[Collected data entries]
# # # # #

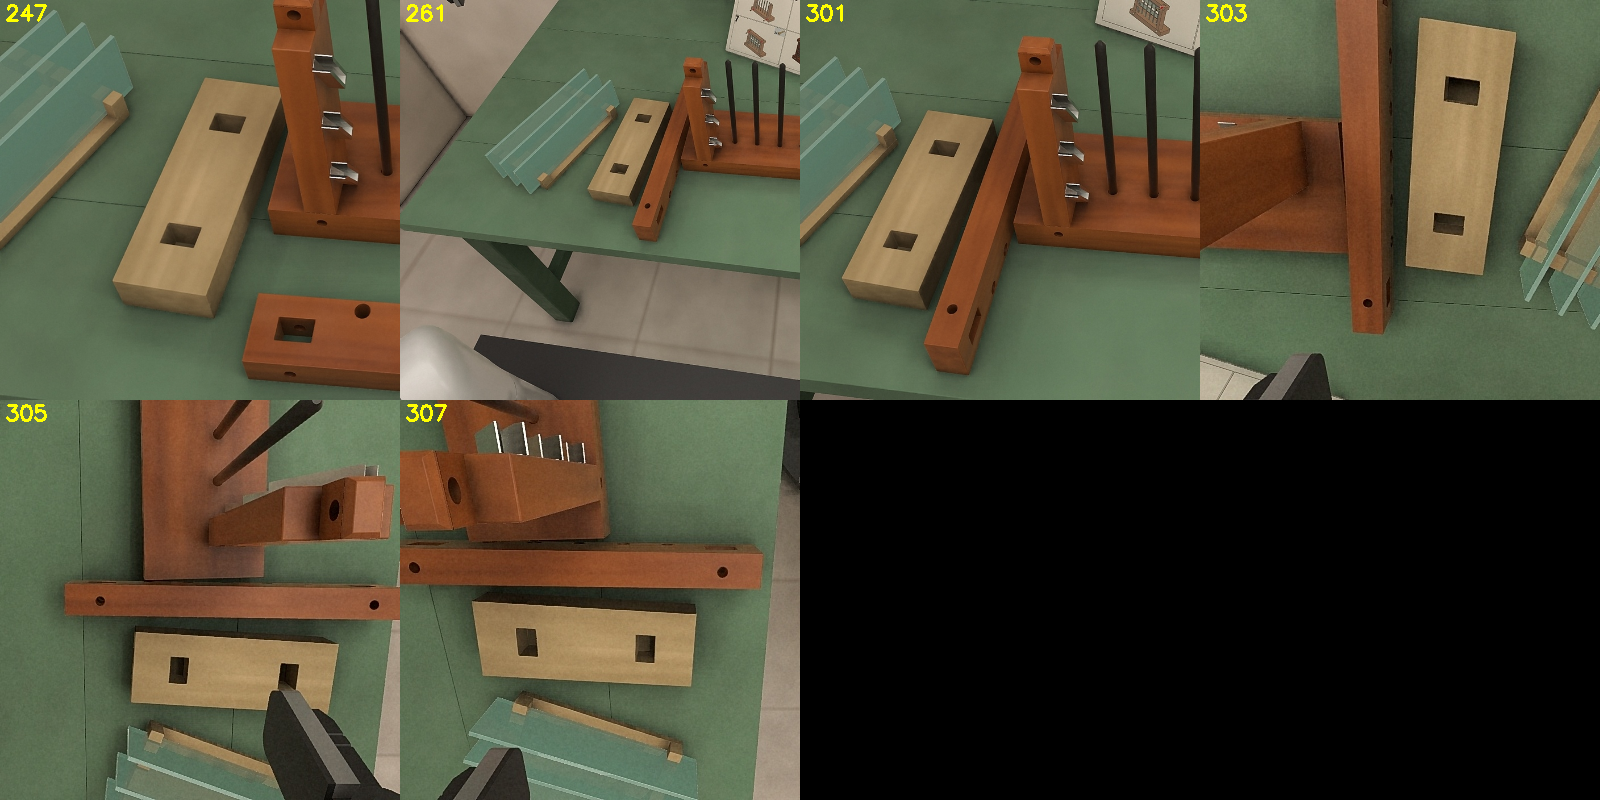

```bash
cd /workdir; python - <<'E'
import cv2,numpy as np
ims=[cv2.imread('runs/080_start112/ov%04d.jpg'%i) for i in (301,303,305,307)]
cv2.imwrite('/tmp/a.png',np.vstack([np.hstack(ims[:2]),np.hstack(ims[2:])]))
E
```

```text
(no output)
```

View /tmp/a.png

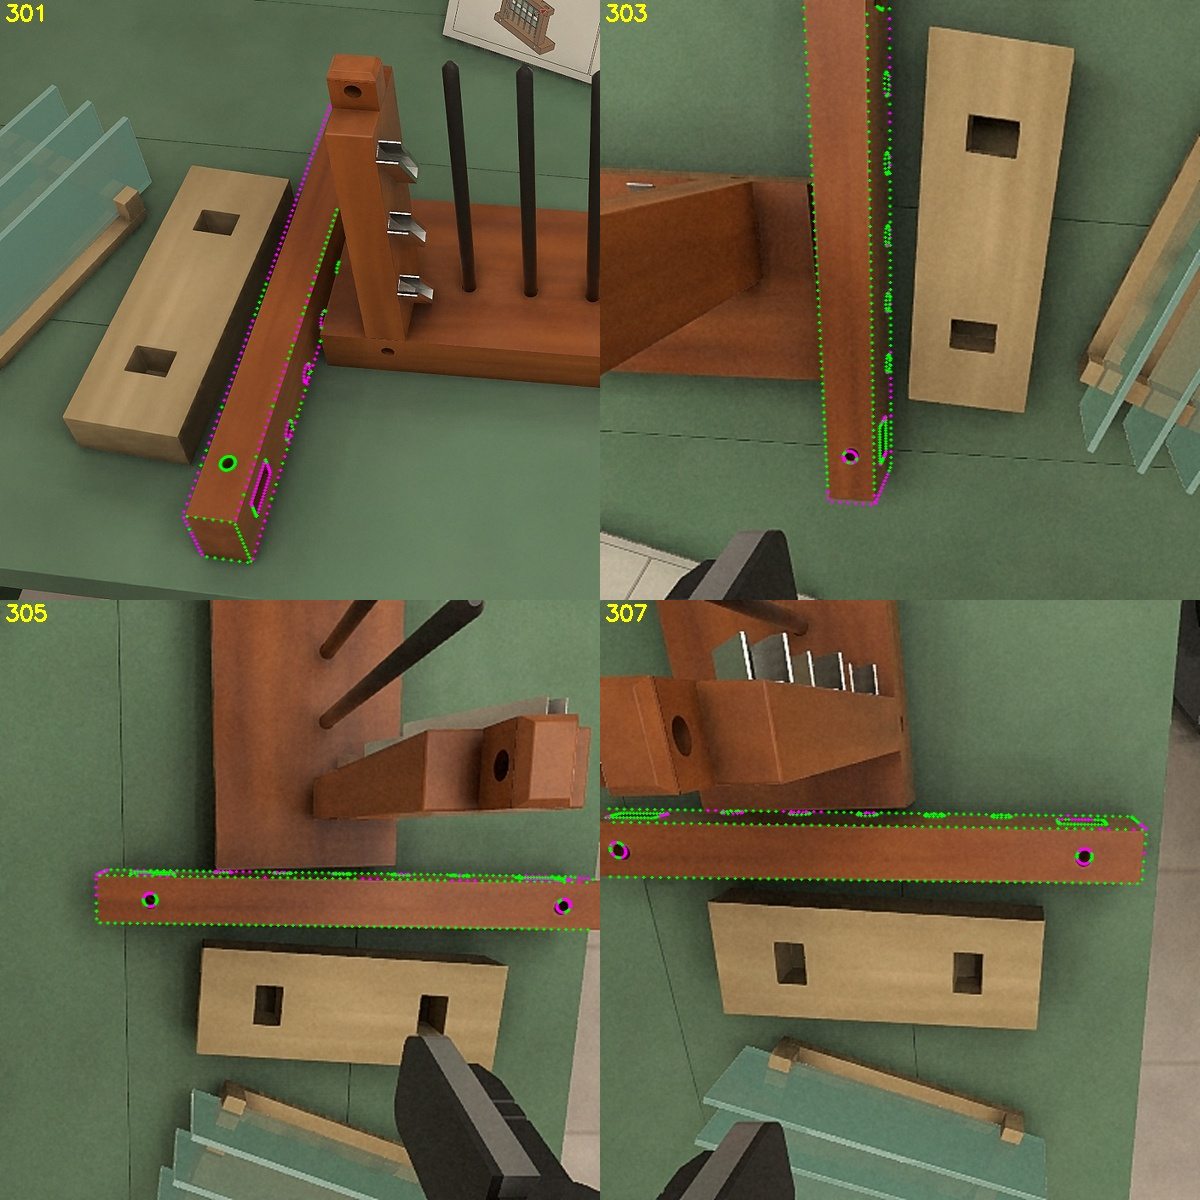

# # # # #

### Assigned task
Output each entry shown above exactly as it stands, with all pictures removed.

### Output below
```bash
cd /workdir; python - <<'E'
import cv2,numpy as np
ims=[cv2.imread('runs/080_start112/ov%04d.jpg'%i) for i in (301,303,305,307)]
cv2.imwrite('/tmp/a.png',np.vstack([np.hstack(ims[:2]),np.hstack(ims[2:])]))
E
```

```text
(no output)
```

View /tmp/a.png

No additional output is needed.